You are given a reusable monster catalog, a type-effectiveness table, and many independent battle queries. Each catalog monster is [hp, atk, type_id, moves], where moves is a non-empty list of [power, move_type]. A battle query contains two ordered teams of catalog indices. Each referenced monster starts each query with full HP. Battle rules are the same as Part 3: Team A attacks first, on each turn the attacker chooses the move with the highest current damage against the defender, ties break by smallest move index, damage is floor(atk * power * multiplier) with minimum 1, knockouts remove monsters immediately, and turns still alternate after every action. Because the same monster may appear in many queries and may have a huge move list, scanning all moves on every turn is too slow. Return the result for every query.
Examples
Input: ([[10, 2, 0, [[1, 0], [2, 1]]], [6, 1, 1, [[1, 1]]], [5, 3, 0, [[1, 0]]]], [[1.0, 2.0], [0.5, 1.0]], [([0], [1]), ([2], [1])])

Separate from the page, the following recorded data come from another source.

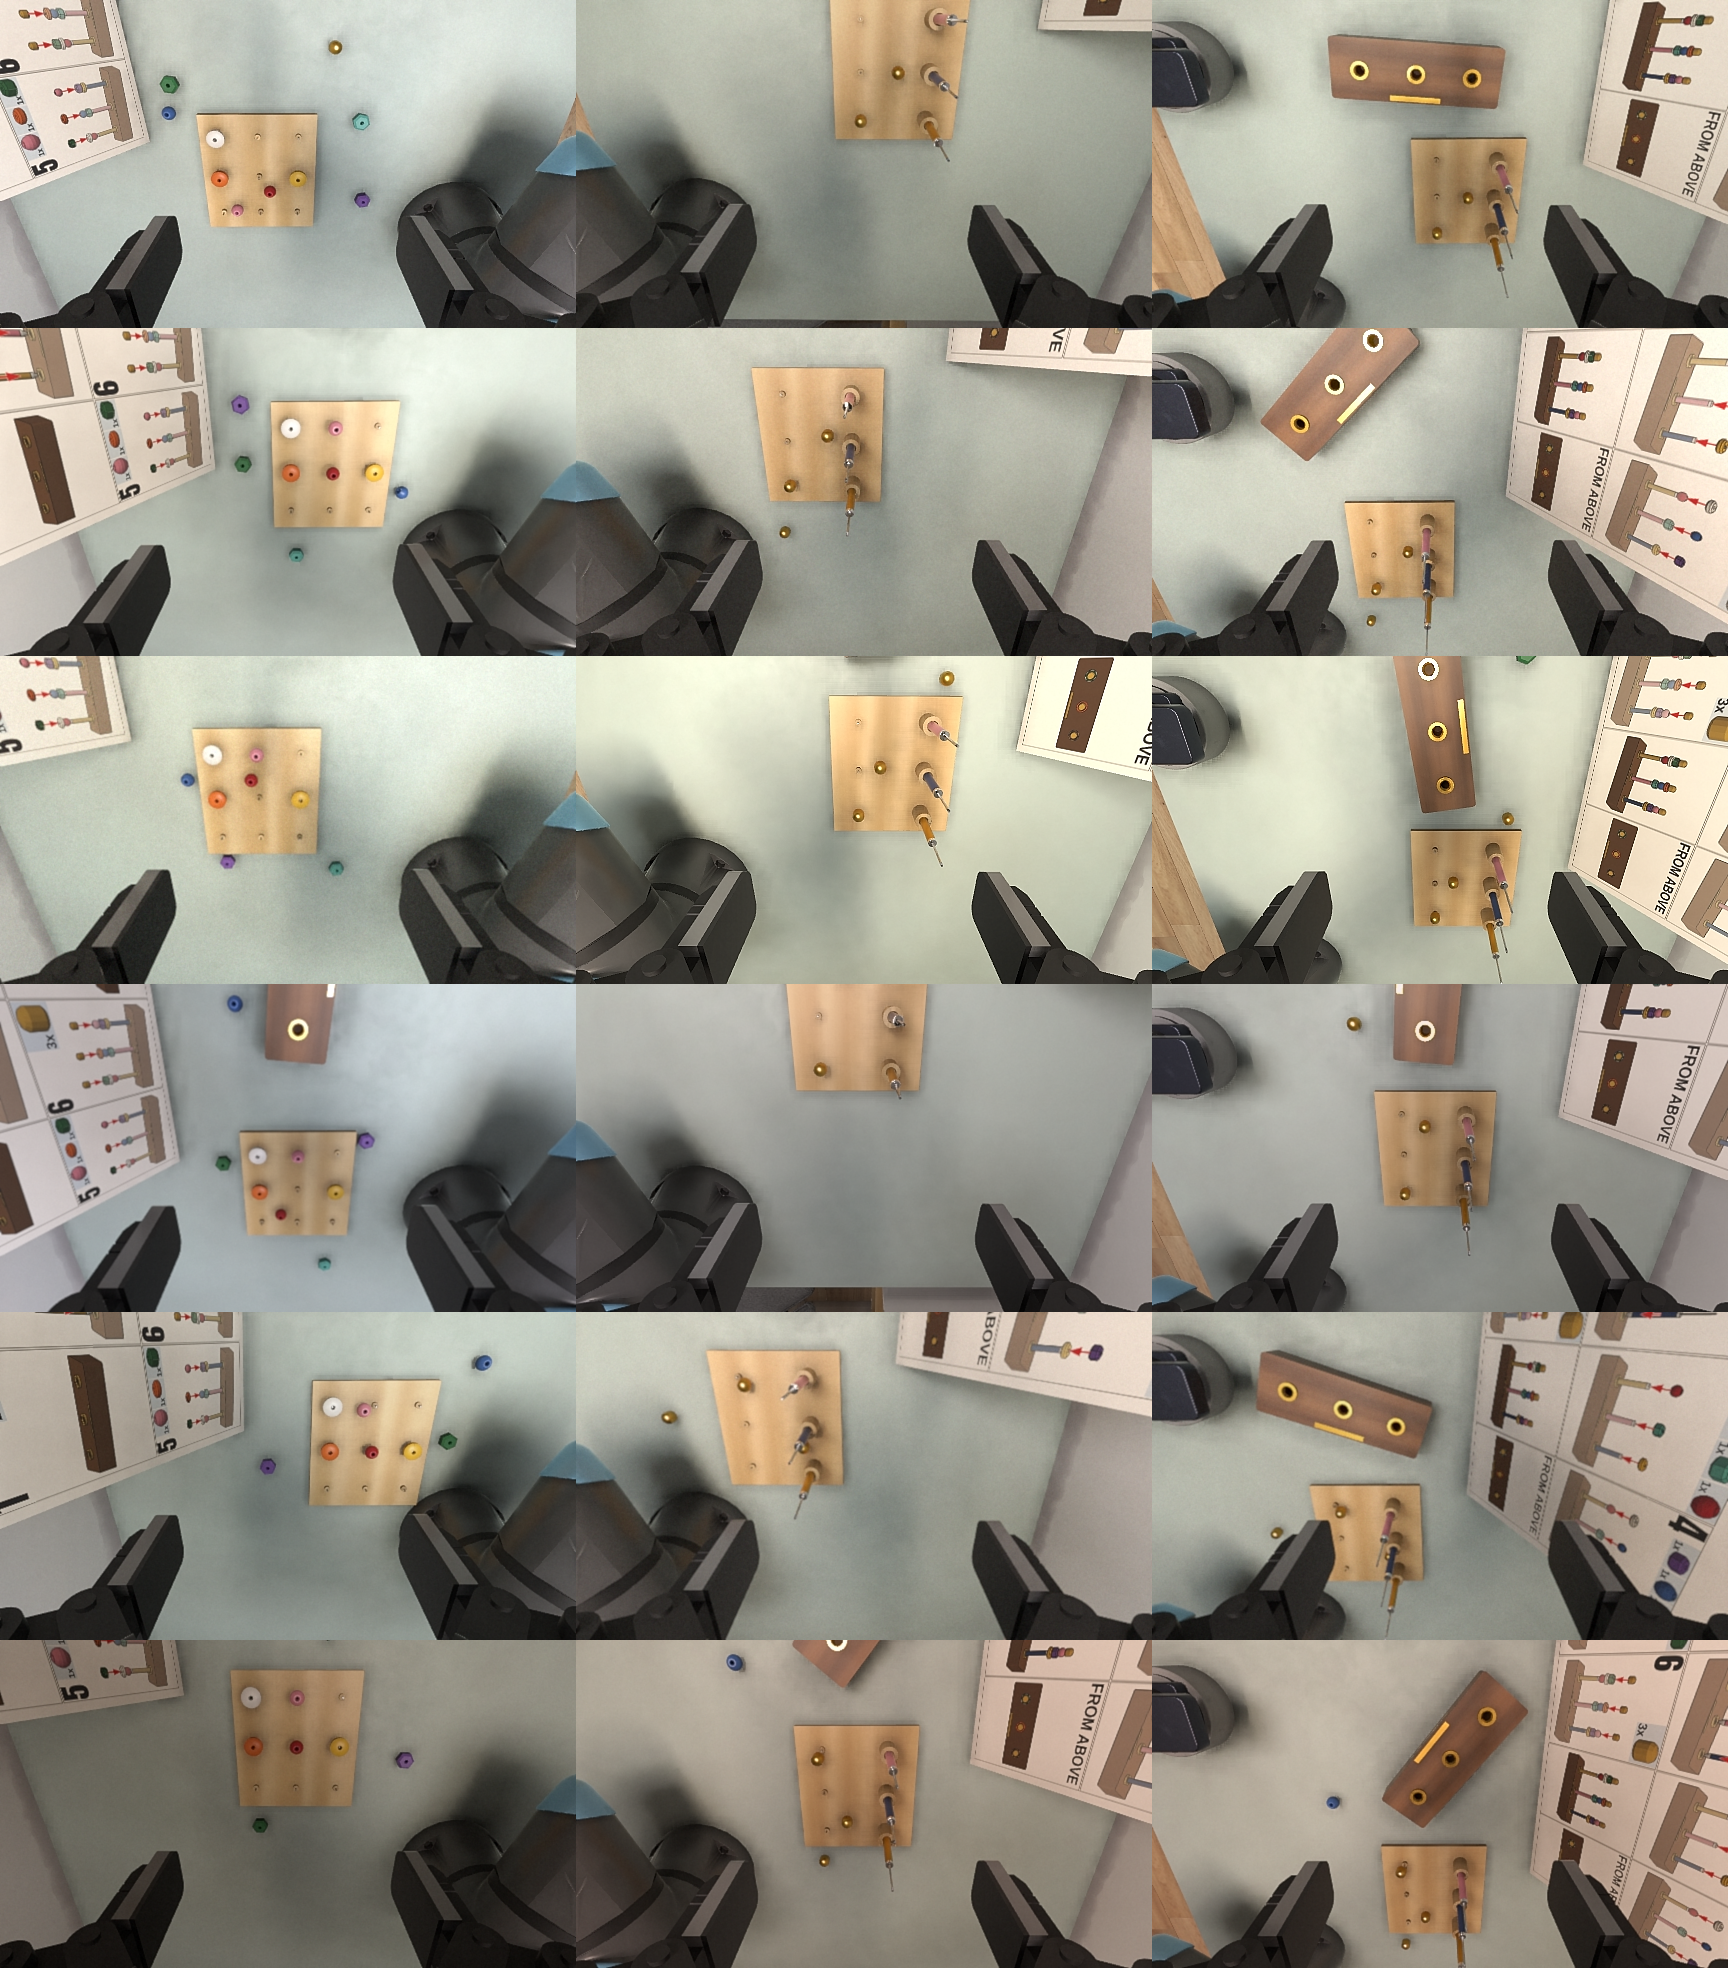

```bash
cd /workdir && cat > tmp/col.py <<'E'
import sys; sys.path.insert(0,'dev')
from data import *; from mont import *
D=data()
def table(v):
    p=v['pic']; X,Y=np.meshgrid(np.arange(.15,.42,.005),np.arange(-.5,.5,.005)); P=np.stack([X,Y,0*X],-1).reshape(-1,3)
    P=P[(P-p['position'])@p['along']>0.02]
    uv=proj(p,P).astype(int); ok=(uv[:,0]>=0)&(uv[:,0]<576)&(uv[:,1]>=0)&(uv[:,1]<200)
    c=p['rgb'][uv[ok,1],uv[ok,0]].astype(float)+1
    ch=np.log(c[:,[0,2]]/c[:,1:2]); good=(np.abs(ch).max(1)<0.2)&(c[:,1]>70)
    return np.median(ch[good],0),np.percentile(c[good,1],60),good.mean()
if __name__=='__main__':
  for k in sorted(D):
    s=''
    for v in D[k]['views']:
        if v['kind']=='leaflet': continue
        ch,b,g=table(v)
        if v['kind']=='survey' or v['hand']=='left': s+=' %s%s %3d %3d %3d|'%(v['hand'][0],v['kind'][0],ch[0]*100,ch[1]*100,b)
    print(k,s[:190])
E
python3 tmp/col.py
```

Expected Output: [('A', 9, 3), ('A', 5, 1)]
Explanation: The same defender appears in two different battles, and the precomputed best damage makes each turn fast.
Input: ([[12, 2, 0, [[2, 0], [2, 1]]], [5, 1, 2, [[1, 2]]], [5, 1, 1, [[1, 1]]]], [[1.0, 2.0, 0.5], [0.5, 1.0, 2.0], [2.0, 0.5, 1.0]], [([0], [1, 2]), ([1, 2], [0])])
Expected Output: [('A', 11, 3), ('B', 9, 4)]
Explanation: The same strong monster is reused in multiple queries against different team orders.
Input: ([[3, 5, 0, [[1, 0]]], [2, 1, 1, [[1, 1]]]], [[0.0, 0.0], [1.0, 1.0]], [([0], [1]), ([1], [0])])
Expected Output: [('A', 2, 3), ('B', 1, 4)]
Explanation: Minimum damage 1 must still be respected in every query.
Input: ([[7, 3, 0, [[1, 0]]]], [[1.0]], [([], []), ([0], []), ([], [0])])
Expected Output: [('Draw', 0, 0), ('A', 7, 0), ('B', 7, 0)]
Explanation: Edge cases with empty teams should be handled without any attacks.